NTA – Chapitre 1 (1596 mots)

Chapitre 1 : Armistice

Je fuse à travers le vide. J’ai été projeté dans l’obscurité, coupé de tout contact avec le reste de l’univers. Je suis nu, ou presque. Quelques hertz d’intelligence, une poignée de nanomètres d’énergie… Ma seule chance est la vitesse, cette extrême vélocité que m’a confiée l’impulsion maternelle. J’ai été lancé droit sur l’objectif, pile vers mon foyer d’accueil. Je ne perçois ni la collision, ni le passage à travers les deux centimètres de blindage. Seulement la chair, l’électricité et la pensée. Je pénètre ma cible humaine. Je sens des connections s’établir autour de moi. Elles me réchauffent et m’informent. Me voici qui m’éveille au monde.

Il va m’en falloir du temps pour achever ce que je commence ici.

Une poudre noire recouvrit le pare-brise, obscurcissant les étoiles. Un instant plus tard, Charlie sentait comme un petit choc, une démangeaison au milieu du front. Il s’essuya du revers de la main et se concentra sur le pilotage.

Sous nos yeux, la vitre du cockpit est un immense écran affichant un millier d’informations diverses. Certaines sont en relief, d’autres non. Notre champ de vision est complètement bloqué, obscurci par une sorte poudre noire. Quelques voyants s’allumèrent automatiquement sur l’écran et une décharge électrique parcourut le « verre ». La poudre noire s’envola et les étoiles se rallumèrent sous nos yeux.

L’immensité de l’espace s’offre à nous. Nous sommes dans un vaisseau de combat, quelque part dans l’ombre de Jupiter. Derrière nous, les réacteurs vomissent un flot de lumière qui nous propulse à presque un dixième de la vitesse de la lumière, dans une constante accélération. Devant nous, une multitude de points lumineux s’agitent dans tous les sens, comme pris de panique. Il me faut faire un effort d’imagination pour réaliser qu’il s’agit de milliers de vaisseaux de combat, éclairés par les lueurs des propulseurs. Nous sommes au beau milieu de la plus grande bataille jamais menée par des hommes.

Nous sommes en guerre contre les extraterrestres.

Les réacteurs rugissent et nous bondissons en avant. Les yeux du pilote volent du cockpit aux écrans, des écrans au cockpit. J’interroge brièvement le jeune homme sur son identité. Il s’appelle Charlie et a dix-neuf ans. Il s’est engagé dans l’armée lors de la mobilisation générale, il y a huit mois. Sa mère est sur Terre, réquisitionnée pour ses compétences en mécanique. Son petit frère n’est pas loin, de l’autre coté de Jupiter, sur un croiseur, à attendre le retour de son grand frère. En ce moment même, il doit scruter les écrans pour essayer de repérer ce vaisseau parmi les six mille qui volent dans le secteur, s’affrontant à mort pour un petit bout d’espace nommé système solaire.
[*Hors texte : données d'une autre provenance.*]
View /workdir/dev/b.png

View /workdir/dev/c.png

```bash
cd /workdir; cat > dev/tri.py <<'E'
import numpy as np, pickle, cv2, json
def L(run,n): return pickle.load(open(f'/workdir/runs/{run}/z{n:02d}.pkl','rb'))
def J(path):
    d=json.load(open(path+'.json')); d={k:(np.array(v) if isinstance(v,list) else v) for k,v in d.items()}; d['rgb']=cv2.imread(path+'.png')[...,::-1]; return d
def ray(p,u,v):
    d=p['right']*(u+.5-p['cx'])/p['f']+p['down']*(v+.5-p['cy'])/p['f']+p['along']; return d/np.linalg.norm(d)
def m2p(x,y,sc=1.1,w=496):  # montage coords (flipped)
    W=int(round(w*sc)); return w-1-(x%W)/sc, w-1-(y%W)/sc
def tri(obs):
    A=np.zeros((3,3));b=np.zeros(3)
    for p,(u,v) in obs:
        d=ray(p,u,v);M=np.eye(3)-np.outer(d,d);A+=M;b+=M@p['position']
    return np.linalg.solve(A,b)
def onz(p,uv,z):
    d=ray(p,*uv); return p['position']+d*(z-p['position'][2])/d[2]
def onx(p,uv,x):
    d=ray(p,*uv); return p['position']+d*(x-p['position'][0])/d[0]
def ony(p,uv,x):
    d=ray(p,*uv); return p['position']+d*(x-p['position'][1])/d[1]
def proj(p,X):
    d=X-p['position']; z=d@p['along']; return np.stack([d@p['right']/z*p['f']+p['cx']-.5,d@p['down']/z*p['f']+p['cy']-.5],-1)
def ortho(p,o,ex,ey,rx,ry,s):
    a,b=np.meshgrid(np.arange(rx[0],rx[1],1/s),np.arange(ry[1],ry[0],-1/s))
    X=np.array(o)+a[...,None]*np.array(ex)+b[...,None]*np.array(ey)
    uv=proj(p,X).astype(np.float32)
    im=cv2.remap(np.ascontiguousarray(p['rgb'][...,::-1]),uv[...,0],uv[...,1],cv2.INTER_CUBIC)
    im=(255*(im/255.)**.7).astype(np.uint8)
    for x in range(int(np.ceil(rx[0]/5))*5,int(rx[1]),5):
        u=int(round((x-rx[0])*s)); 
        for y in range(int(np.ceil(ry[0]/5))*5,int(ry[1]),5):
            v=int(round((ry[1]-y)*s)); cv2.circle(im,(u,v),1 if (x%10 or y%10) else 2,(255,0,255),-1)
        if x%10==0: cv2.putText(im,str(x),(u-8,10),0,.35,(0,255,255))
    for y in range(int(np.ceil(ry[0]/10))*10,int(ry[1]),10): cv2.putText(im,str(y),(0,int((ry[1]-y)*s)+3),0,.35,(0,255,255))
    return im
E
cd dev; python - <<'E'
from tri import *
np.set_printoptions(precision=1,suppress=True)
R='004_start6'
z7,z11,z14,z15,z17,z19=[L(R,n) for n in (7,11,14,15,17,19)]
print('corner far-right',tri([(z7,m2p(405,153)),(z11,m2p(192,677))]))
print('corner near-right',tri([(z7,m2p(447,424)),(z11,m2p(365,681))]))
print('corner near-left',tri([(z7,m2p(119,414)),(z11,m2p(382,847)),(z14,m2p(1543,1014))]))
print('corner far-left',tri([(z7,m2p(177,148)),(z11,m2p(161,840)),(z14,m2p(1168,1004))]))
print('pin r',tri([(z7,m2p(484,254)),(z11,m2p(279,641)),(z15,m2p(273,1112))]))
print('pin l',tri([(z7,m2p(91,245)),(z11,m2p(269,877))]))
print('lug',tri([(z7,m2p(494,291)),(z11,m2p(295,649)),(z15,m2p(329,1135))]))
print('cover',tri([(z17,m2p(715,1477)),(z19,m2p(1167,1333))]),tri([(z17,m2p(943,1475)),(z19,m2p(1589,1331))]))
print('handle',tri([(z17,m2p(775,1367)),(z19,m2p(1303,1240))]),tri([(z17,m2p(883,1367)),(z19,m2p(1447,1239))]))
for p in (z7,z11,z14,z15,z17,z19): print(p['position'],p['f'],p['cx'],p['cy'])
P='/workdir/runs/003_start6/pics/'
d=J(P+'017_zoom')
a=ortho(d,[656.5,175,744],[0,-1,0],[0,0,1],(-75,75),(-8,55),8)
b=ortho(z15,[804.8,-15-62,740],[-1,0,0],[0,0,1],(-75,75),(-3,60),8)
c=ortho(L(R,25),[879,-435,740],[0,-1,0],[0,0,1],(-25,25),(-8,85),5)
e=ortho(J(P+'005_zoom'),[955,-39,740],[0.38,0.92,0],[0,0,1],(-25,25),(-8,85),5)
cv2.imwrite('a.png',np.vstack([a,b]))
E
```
Quatre mille vaisseaux terriens contre deux mille vaisseaux extraterrestres. La bataille est en fait assez équilibrée. Depuis deux heures qu’elle dure, on n’a enregistré qu’une centaine de pertes du coté terrienne pour à peu près soixante ennemis abattus. Pourtant, les tirs fusent de partout. Balles réelles, tirs électromagnétiques, lasers… Les projectiles sont variés et bariolent le champ de bataille de toutes les couleurs du spectre, visibles ou invisibles à l’œil humain. Un arc-en-ciel semblerait bien pâle en comparaison de cette guerre.

J’échange quelques pensées avec le subconscient de mon nouveau camarade. Il est plutôt déprimé. C’est toute la Terre qui s’est engagée dans cette guerre. La vitre de notre vaisseau comporte sûrement encore un peu de poussière australienne. Certaines pièces du moteur sentent le sushi des ingénieurs japonais, les commandes respirent le bon polymère américain et le similicuir du fauteuil est reconnaissable européen à cent mètres. Et tandis que de toute part arrivait l’aide matérielle, de tous les cotés une propagande discrète et immatérielle avait assailli la population.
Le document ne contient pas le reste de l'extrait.